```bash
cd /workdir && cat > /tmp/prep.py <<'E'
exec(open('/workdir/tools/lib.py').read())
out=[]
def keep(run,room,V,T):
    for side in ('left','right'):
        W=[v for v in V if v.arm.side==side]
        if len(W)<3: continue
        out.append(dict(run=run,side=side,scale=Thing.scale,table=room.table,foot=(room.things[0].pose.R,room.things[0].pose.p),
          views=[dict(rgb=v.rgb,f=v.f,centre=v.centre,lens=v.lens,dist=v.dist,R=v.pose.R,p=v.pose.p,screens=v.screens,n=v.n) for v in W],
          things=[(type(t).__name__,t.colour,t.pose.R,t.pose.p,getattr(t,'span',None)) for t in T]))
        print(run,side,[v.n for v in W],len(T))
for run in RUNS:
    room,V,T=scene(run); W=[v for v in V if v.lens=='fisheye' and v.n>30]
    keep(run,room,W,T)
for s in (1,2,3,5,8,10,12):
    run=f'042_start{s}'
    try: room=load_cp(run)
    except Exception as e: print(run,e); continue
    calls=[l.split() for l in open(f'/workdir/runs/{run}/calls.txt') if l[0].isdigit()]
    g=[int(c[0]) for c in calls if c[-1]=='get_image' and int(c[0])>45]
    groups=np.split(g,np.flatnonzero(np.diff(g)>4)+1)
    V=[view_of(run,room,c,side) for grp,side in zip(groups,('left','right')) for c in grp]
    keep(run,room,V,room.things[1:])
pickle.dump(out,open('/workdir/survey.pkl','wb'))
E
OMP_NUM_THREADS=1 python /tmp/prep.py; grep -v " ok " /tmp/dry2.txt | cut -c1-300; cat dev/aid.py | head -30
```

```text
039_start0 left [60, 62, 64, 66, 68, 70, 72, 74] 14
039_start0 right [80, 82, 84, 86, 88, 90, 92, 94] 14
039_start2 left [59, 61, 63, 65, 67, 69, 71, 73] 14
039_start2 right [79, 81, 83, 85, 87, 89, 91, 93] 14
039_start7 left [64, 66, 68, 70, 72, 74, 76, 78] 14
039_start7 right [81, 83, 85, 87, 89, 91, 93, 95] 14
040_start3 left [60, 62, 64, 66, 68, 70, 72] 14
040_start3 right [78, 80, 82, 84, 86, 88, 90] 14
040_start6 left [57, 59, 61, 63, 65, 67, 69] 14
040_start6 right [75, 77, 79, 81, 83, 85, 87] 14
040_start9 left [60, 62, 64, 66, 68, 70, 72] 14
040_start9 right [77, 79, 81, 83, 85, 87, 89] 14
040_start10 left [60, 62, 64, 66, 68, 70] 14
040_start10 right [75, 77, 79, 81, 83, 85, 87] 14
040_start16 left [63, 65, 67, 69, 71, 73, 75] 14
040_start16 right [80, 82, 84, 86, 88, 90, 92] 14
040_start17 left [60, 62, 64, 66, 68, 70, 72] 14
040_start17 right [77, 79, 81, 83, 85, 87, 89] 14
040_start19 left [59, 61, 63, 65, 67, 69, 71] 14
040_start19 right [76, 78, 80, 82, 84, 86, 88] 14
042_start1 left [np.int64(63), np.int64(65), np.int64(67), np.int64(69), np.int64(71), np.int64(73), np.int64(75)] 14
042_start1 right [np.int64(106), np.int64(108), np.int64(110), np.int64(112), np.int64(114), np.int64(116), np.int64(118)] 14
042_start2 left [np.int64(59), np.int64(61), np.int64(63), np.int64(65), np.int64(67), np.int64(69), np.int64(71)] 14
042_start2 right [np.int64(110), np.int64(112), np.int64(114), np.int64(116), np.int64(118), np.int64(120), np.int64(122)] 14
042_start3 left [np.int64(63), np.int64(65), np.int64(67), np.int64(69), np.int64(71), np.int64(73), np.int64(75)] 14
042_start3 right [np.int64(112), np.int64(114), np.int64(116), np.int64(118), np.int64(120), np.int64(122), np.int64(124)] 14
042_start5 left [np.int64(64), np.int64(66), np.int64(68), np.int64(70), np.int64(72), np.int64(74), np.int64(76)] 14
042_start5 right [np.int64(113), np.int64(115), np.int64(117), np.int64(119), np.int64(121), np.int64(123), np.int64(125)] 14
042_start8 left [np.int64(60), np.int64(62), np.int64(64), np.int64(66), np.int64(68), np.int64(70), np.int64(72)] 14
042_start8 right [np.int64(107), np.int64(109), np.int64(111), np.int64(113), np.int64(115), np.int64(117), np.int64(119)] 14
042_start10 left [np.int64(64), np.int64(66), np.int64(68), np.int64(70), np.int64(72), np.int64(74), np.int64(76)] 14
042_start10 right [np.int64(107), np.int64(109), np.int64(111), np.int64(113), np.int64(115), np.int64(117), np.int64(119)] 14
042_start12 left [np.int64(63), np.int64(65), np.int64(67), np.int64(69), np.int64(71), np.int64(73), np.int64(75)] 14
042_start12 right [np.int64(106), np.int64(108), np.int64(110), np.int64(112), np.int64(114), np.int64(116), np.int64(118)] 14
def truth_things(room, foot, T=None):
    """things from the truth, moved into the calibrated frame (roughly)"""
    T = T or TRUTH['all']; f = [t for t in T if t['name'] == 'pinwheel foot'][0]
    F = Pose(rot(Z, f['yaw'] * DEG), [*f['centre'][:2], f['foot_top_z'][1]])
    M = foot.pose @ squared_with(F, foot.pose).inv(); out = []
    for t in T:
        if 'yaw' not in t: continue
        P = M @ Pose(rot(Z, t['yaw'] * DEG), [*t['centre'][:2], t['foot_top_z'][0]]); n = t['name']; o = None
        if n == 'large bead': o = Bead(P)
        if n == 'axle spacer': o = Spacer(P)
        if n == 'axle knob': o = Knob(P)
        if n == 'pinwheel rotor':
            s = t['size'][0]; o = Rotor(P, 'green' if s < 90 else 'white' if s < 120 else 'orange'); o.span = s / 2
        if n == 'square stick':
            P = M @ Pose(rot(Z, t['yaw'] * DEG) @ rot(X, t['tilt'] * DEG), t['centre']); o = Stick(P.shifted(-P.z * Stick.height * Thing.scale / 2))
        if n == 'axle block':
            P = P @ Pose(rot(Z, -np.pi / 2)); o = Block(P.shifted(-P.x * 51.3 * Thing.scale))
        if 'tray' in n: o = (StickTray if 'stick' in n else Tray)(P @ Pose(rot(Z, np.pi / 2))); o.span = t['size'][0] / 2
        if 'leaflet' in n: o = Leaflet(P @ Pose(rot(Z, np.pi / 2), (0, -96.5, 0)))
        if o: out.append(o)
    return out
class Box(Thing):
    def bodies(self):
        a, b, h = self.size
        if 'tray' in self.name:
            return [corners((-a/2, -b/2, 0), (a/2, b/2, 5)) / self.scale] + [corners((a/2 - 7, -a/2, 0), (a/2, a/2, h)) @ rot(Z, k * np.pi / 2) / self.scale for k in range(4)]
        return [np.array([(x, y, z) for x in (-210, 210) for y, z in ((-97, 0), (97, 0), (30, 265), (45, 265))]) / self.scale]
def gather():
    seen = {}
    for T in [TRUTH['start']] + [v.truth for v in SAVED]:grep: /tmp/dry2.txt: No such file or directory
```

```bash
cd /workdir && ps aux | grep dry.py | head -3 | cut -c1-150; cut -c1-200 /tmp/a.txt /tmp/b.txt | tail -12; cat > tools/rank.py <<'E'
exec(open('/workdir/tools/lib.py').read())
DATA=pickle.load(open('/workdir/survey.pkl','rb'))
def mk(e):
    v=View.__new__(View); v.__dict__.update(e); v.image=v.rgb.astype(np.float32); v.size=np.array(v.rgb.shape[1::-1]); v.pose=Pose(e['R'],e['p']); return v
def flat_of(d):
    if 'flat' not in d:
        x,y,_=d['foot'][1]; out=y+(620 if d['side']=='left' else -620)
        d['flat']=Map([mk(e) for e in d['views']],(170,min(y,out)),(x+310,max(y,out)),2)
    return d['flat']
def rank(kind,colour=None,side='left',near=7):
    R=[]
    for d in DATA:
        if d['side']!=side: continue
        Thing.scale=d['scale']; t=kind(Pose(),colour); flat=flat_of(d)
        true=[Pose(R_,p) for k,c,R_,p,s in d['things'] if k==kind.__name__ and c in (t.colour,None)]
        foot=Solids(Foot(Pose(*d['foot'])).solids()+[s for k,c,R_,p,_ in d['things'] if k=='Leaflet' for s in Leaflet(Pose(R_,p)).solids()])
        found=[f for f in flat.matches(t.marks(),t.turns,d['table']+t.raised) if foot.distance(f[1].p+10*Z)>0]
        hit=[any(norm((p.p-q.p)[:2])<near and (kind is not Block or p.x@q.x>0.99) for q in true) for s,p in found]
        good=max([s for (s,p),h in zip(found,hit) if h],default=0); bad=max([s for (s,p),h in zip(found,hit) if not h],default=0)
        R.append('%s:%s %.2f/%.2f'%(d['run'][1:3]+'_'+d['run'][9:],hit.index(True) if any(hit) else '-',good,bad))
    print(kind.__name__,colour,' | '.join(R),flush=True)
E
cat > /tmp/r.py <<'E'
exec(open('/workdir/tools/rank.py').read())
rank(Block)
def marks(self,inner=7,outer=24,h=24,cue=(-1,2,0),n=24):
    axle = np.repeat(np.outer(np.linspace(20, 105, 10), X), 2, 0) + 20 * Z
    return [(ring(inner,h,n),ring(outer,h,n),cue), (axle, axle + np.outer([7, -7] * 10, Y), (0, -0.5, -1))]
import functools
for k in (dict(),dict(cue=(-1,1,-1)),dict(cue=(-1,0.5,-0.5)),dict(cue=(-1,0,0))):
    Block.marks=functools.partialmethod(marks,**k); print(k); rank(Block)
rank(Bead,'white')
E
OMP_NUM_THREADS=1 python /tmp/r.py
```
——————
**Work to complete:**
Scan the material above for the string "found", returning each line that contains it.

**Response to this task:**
        found=[f for f in flat.matches(t.marks(),t.turns,d['table']+t.raised) if foot.distance(f[1].p+10*Z)>0]
        hit=[any(norm((p.p-q.p)[:2])<near and (kind is not Block or p.x@q.x>0.99) for q in true) for s,p in found]
        good=max([s for (s,p),h in zip(found,hit) if h],default=0); bad=max([s for (s,p),h in zip(found,hit) if not h],default=0)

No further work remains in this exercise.